Understanding the Epigenetic Landscape of Down Syndrome using Cortical Organoids top
PI: Ella Zeldich
Intern: Anna McNiff
Abnormal oligodendrocyte differentiation and deficient myelin production were recently identified as potential contributors to development of intellectual disability, a devastating hallmark of Down Syndrome (DS). The presence of an extra chromosome and the triplication of specific genes exerts global changes in the transcriptomic and epigenetic landscape that interfere with the fundamental establishment and development of central nervous system cells. We will be using cortical organoids in vitro system generated from patient-derived induced pluripotent stem cell to examine how changes in the epigenetic machinery alter oligodendrocyte biology in Down Syndrome. The internship will address how the DS-associated epigenetic landscape shapes the developmental and functional trajectories of oligodendrocytes and other cell types populating cortical organoids. We plan to uncover how the presence of additional chromosome 21 affects transcriptional dynamics and accessibility of chromatin in DS.
Markers of Aging in Mouse and Monkey Models of Alzheimer’s Disease top
PI: Chao Zhang
Intern: Jou-Hsuan Lee
This internship is in collaboration with the Chobanian & Avedisian School of Medicine Data Science Core This project involves analyzing existing and ongoing datasets from mouse and monkey brains to identify transcriptional markers of aging and Alzheimer’s disease, and to better understand the relationship between healthy aging and Alzheimer’s disease. We have generated several datasets from different mouse and monkey brain regions in various projects related to the aforementioned tasks. We need to analyze these datasets using standard scRNASeq analysis packages such as Seurat in R or Scanpy in Python. The intern will be responsible for not only discovering the biological markers related to healthy aging or Alzheimer’s disease, but also comparing the results from the two tasks.

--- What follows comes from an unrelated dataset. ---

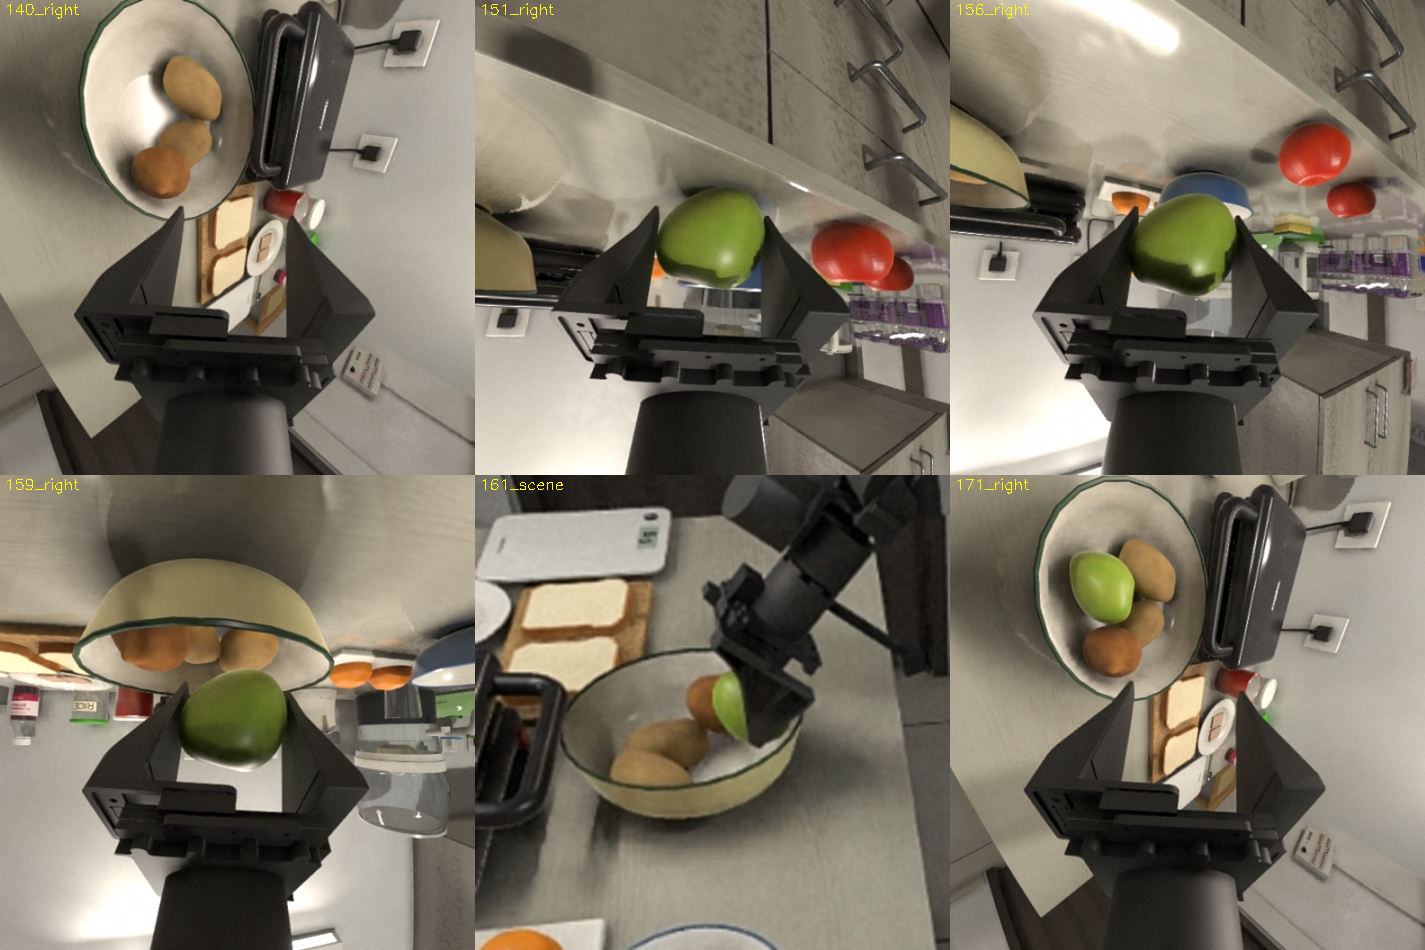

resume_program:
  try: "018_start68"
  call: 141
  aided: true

Computational pipeline for a novel single-cell RNASeq protocol top
PI: Chao Zhang
Intern: Zedong Lin
This internship is in collaboration with the Chobanian & Avedisian School of Medicine Data Science Core My lab and my collaborator’s lab have generated single-cell RNA sequencing data using the recently published sci-RNA-seq3 protocol. However, unlike well-established commercial protocols like the 10X platform, there is no comprehensive package available to process the data. This internship will establish a computational pipeline to process the raw data, perform comprehensive quality control, and convert the data to a standard format.